Beyond the data obfuscation, there’s insufficient monitoring. The virus may have started circulating on US dairy farms months before it was detected, according to Michael Worobey, a biology professor at the University of Arizona. That suggests the need for better and more proactive pathogen monitoring on the part of the USDA.

And once H5N1 was confirmed in dairy cows, the USDA didn’t require dairy farms to conduct routine testing nor report positive H5N1 tests. The USDA has even tolerated uncooperative farmers, despite the high stakes of the disease spread.

“There has been a little bit of reluctance for some of the producers to allow us to gather information from their farms,” said Michael Watson, administrator of USDA’s Animal and Plant Health Inspection Service, in a press conference on Wednesday. But, he added, “that has been improving.”

This voluntary approach is a recurring theme in USDA policy; there’s even uncertainty as to whether the agency is enforcing orders for farmers to toss milk from infected cows to ensure it doesn’t wind up in the food supply, which could explain how traces of it were found in store-bought milk.

Last week, the New York Times reported that North Carolina officials confirmed there were asymptomatic cows in the state, which could also explain why the virus was detected in the commercial milk supply. It also suggests more herds may be infected than previously thought.

On Wednesday, a month after the first confirmation, the USDA finally issued a federal order requiring that laboratories and state veterinarians report farms with positive H5N1 tests and that lactating dairy cows must test negative for bird flu before crossing state lines (and cooperate with investigators). At a Wednesday press conference, the agency didn’t specify how the order will be enforced.

Why regulation and response go hand-in-hand

The USDA’s sluggish response to a rapidly moving virus may leave some foreign observers scratching their heads. But much of it can be explained by an irresolvable conflict baked into its mission.

The agency, according to food industry scholars Gabriel Rosenberg and Jan Dutkiewicz, has “the oxymoronic double mandate of both promoting and regulating all of American agriculture—two disparate tasks that, when combined, effectively put the fox in charge of the henhouse.”

More often than not, it’s heavy on the promotion and light on the regulation.

The paradox has been at the center of its response to the bird flu’s decimation of the US poultry industry in recent years. While the USDA is developing several bird flu vaccines, it’s long been stubbornly opposed to a broad vaccination campaign due to industry fears that it’ll disrupt trade, a major source of revenue for US poultry companies, despite pleas from experts to give birds a bird flu shot.

USDA has also been deferential to industry on matters of pollution, labor, political corruption, false advertising, and animal cruelty across numerous sectors. And it’s not the only agency that too often takes a hands-off approach to problems stemming from food production.

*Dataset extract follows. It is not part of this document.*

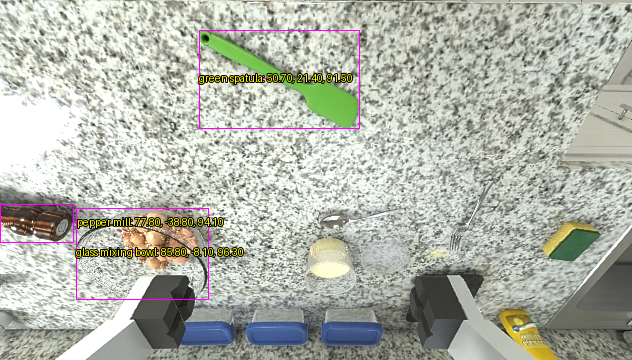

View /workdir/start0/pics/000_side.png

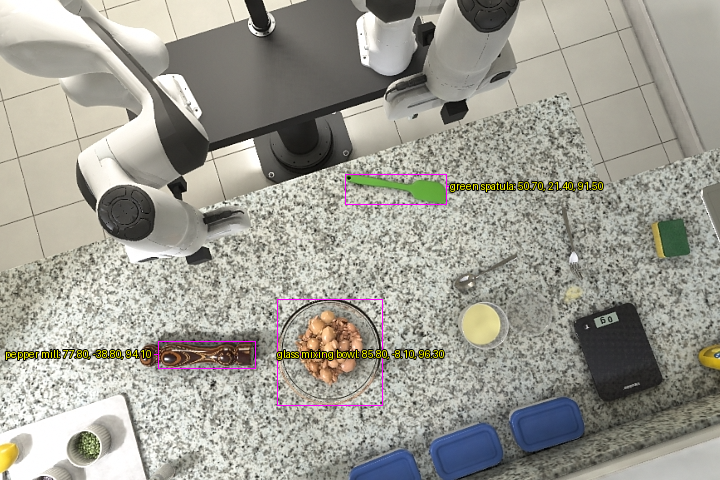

The FDA has failed to stringently regulate antibiotics used in animal farming, a pressing public health threat that, in recent years, some European regulators have addressed in earnest. Agriculture is a top source of US water and air pollution, due in large part to congressional loopholes and weak enforcement on the part of the US Environmental Protection Agency.

It all adds up to what food industry experts call “agricultural exceptionalism,” in which the food industry operates under a different set of regulations than the rest of the economy. The justification of such exceptionalism is that it’s necessary, given the importance of an abundant food supply. But that’s all the more reason not to give farmers and ranchers carte blanche to let disease circulate on American farms unchecked.